Stick Work

Old Orenco History and Modern Stickwork Art

Orenco Nature Park

This morning I went venturing to Orenco’s newest park to check out Patrick Dougherty’s stick work project. Dougherty is a North Carolina Native who not only has his M.A. in Hospital and Health Administration, but also studied art history and sculpture as well. Over the past 30 years, Dougherty has created over 250 sculptures using saplings and twigs as construction material. He is internationally acclaimed, his work being seen not only over all of the US, but also from Scotland, to Japan, to Brussels. This isn’t Dougherty’s first visit to Oregon. 2011 brought him to Oregon State University to create a sculpture entitled Pomp and Circumstance, and in 2014 he sculpted Big Master Twister for the Portland Children’s museum.

Stick Work

 

The sculptures in the Orenco Woods Nature Park truly are breath taking. There are so many beautiful aspects about them. Though Dougherty came up with his initial concept during his visit to the park in June 2016,  it wasn’t until this past month that it was finalized, after meeting with the local Orenco community and completing construction with over 100 local volunteers. The sculptures are crafted out of willow branches, which lend a gorgeous curvature to the abstract faces. All of the woven faces are integrated between the trees and hollow, creating an interactive experience for the public. It is this coming together of art, history, and community which truly makes this project special. Volunteers had taken time to fill Dougherty in about Orenco’s long history.

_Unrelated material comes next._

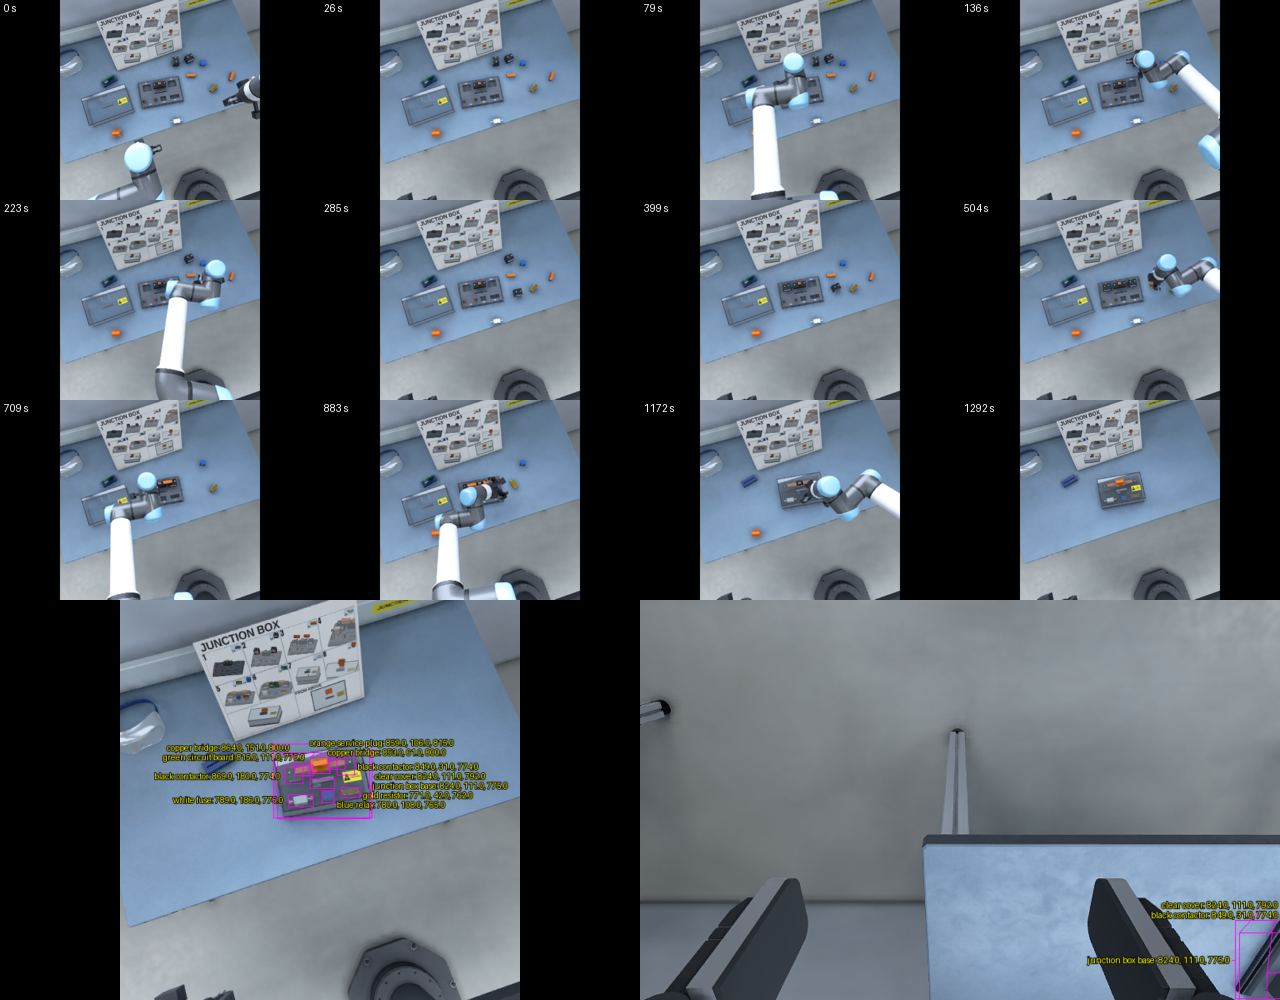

For those of you not familiar with the history of Orenco, its roots go all the way back to 1886. Squire Ebberts and his Native American wife  first homesteaded the area, which eventually became the Bennett donation land claim. After a group of Chinese men were hired to clear several of the wooded acres, the land was used as a pasture and a wheat field until it was scouted out for other use.

At the time, the Oregon Nursery Company was operating out of Salem, and was run by two Canadian Scots, Malcolm McDonald and Archibald McGill. They purchased the 1200 acres of land that would later become Orenco (name derived from the the combined letters of the nursery). On the land a wooden building that covered two acres was built, the largest of its kind in the US at the time. It was originally used as a packing shed, but also housed the Washington County Fairgrounds for awhile due to its size. In 1905 the nursery’s Salem plant was destroyed by fire, and the entire company moved to the Orenco location.

 

Orenco-Old

Orenco was a company town that provided services to the company’s workers and their families. Many of the workers for the the Oregon Nursery Company were Hungarian immigrants. Much of the housing that served this community was originally located on what is now Quatama Road.  The town was platted in 1908, but was not incorporated until 1913. The same year the town was platted, the Oregon Electric Railway finished its route that ran from Portland to Forest Grove, creating a stop in Orenco. According to railway records, the Orenco station averaged 1,000 passengers a month. Pretty impressive for a small town! The town grew to be the home of 500 people. It became large enough to have a city hall, fire house, a school with 169 children enrolled, a blacksmith shop, ice cream parlor, hardware store and lumber yard, two grocery stores, one church ( the Orenco Presbyterian Church), and even a printing press. It even boasted the “modern conveniences” of water, sewer, and electric lighting, things we sometimes take for granted today. Some of the old buildings still remain, and can be seen when you drive through old Orenco. When you walk in the nature park, you can see the McDonald house, constructed in 1910 by the Oregon Nursery Company’s president, Malcolm McDonald. The house is now listed as a historic place.Unfortunately the little town of Orenco was effected by the Great Depression. The nursery, plagued with financial troubles and mismanagement, closed down just before the Great Depression fully hit. After the nursery closed, a subsidiary of companies emerged from it, some that still exist today, such as A. McGill and Sons, Motz and Son, Pacific Coast Nursery, and Rich and Sons. Unfortunately, it wasn’t enough to save the town. With the closing of the Oregon Nursery, the town was only able to hang on until 1938, when the remaining citizens dissolved the city government. After the urbanization of the post WWII era, Orenco remained a planned community with cul de sacs and single family homes now spread across the former nursery’s lands. It became absorbed by Hillsboro, choosing to remain unincorporated. When Trimet expanded Lightrail to Orenco in 1998, the community was back on the railway again.

Today, you can drive through Orenco and see so many different homes, from the towering apartment communities and condos that reside over businesses in Orenco Station, to single family homes, and town homes. I still love driving through Old Orenco, where you can still see some of that history present. If you want to experience a piece of the past, definitely stop by the new Orenco Woods Nature Park and imagine what the land was like as a nursery.